Après le discours à la nation de Vladimir Poutine et la suspension russe à l’accord sur le désarmement nucléaire, le chef du Kremlin se prépare à retrouver le président chinois à Moscou. Entretien avec Andreï Kortounov, directeur du Russian Council, think tank russe sur les questions internationales.


Pourquoi le gouvernement russe a-t-il accueilli sans grand enthousiasme le plan chinois pour l’Ukraine ?

Ce n’est pas un plan. C’est un ensemble de principes. La réaction russe n’a certes pas été très enthousiaste. Mais elle a été plus positive que celle des Occidentaux. La Chine essaie de rester équilibrée et, dans son document, tout le monde peut trouver ce qui lui plaît et déplaît . Mauvaise nouvelle pour les Russes : l’insistance chinoise sur le respect de la souveraineté de l’Ukraine et sur l’intégrité territoriale. Bonne nouvelle pour les Russes : l’appel à un cessez-le-feu sans conditions. Pékin critique aussi les sanctions des Occidentaux et leur armement de l’Ukraine qui nourrit l’escalade. En réalité, la Chine montre de plus en plus de signes d’impatience face à ce conflit. Tout dépendra désormais du voyage de Xi Jinping à Moscou, attendu au printemps.

Xi Jinping pourrait-il accepter de livrer des armes à la Russie en échange de transferts des technologies nucléaires russes dont la Chine a besoin pour développer ses infrastructures ?

Difficile à dire pour le moment. Au-delà du commerce, les deux pays cherchent à développer leur intégration technologique, dans le nucléaire mais aussi dans l’aéronautique. Par ailleurs, la Russie a-t-elle vraiment besoin des armes chinoises ? Sa propre industrie militaire produit déjà beaucoup d’armes nécessaires à son armée sur le front ukrainien. Et Pékin continue de rester très prudent, voulant éviter de s’exposer aux sanctions occidentales secondaires en cas de soutien à son allié russe.

Les élites russes ont ironisé sur le récent dixième paquet de sanctions européennes. S’habituent-elles ?

Elles devraient craindre ces sanctions . Mais c’est un fait que cela devient une routine. Il y aura sans doute un onzième puis un douzième paquet de mesures. La réaction de Moscou est d’autant plus apaisée que l’économie russe s’est préparée et se révèle très résiliente , loin des scénarios d’effondrement envisagés au printemps 2022. Les sanctions s’enchaînent, mais les Russes gagnent en confiance. La défense du Kremlin et des élites est de dire que l’ouest cherche en fait des prétextes pour détruire l’économie russe mais qu’il n’y arrivera pas. Moscou est prêt à vivre longtemps sous ces sanctions qui, une fois mises en place, seront difficiles à lever. C’est simplement une nouvelle réalité dans laquelle nous devons durablement vivre.

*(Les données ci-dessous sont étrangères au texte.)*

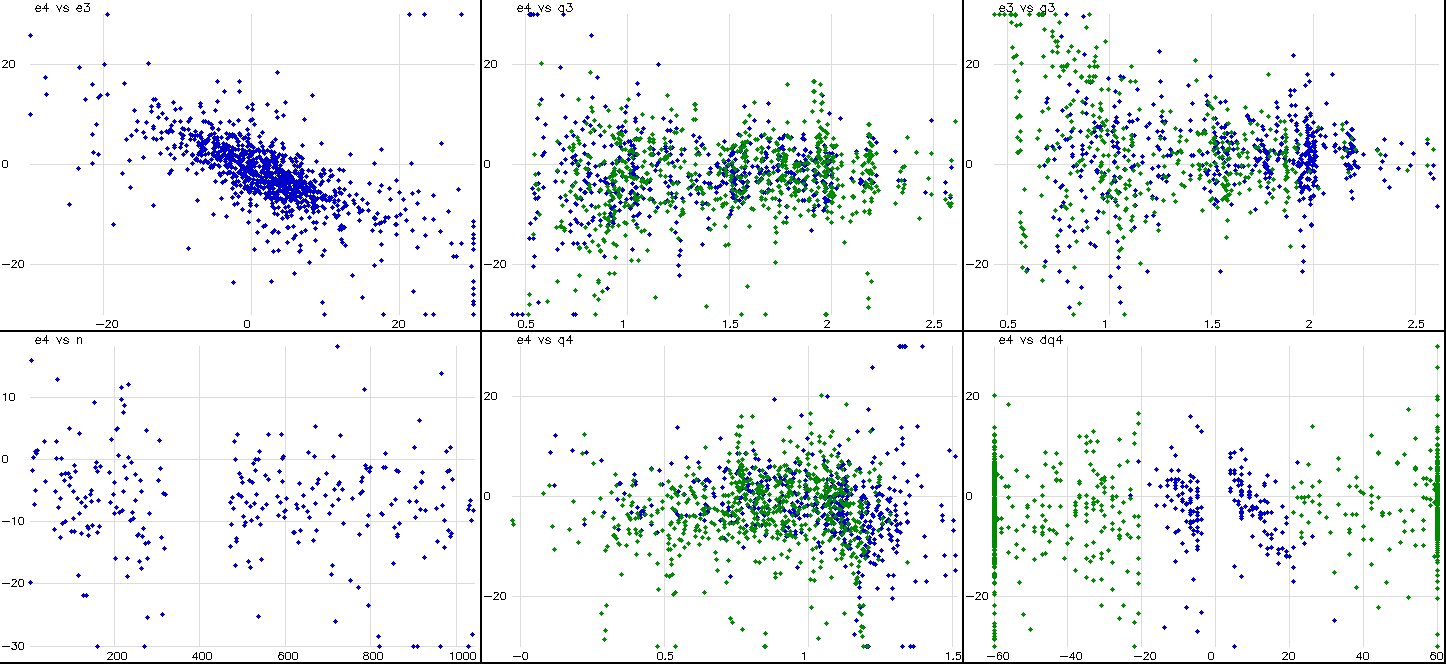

La suspension de la participation russe au traité New Start avec les Américains sur le désarmement nucléaire annonce-t-elle une nouvelle course à l’armement ?

J’espère que Moscou et Washington retourneront à la table des négociations. S’il n’y a plus de lignes de communication, cela devient dangereux. C’est la porte ouverte à une escalade au-delà même de l’Ukraine. Et cela sera coûteux : sans limites dans le cadre d’un accord de contrôle, chacun devra financer une nouvelle course aux technologies des têtes nucléaires… Vladimir Poutine a annoncé cette suspension, seule vraie annonce dans son discours à la nation le mois dernier, car la situation devenait trop surréaliste : d’un côté, les Américains veulent appliquer le traité sur le contrôle des installations nucléaires ; mais, d’un autre côté, ils sont soupçonnés par l’intelligence russe de donner des informations aux Ukrainiens leur permettant de cibler les bases des bombardiers stratégiques russes.

Les diplomates à Moscou envisagent-ils la possibilité d’une défaite militaire russe en Ukraine ?

Je ne pense pas. Cela ne rentre pas dans la rhétorique du Kremlin. Ne pas garantir des gains territoriaux n’est pas une option. La définition minimale de la victoire est le maintien de ce qui a déjà été acquis, les quatre régions rattachées à la Russie après les référendums de septembre dernier, afin d’assurer la sécurité des populations du Donbass et de Crimée. L’objectif est d’assurer un contrôle territorial jusqu’à la péninsule afin d’éviter, par exemple, une nouvelle attaque ukrainienne sur le pont de Crimée. Mais, bien sûr, l’ambition maximale reste un changement politique à la tête de l’Ukraine.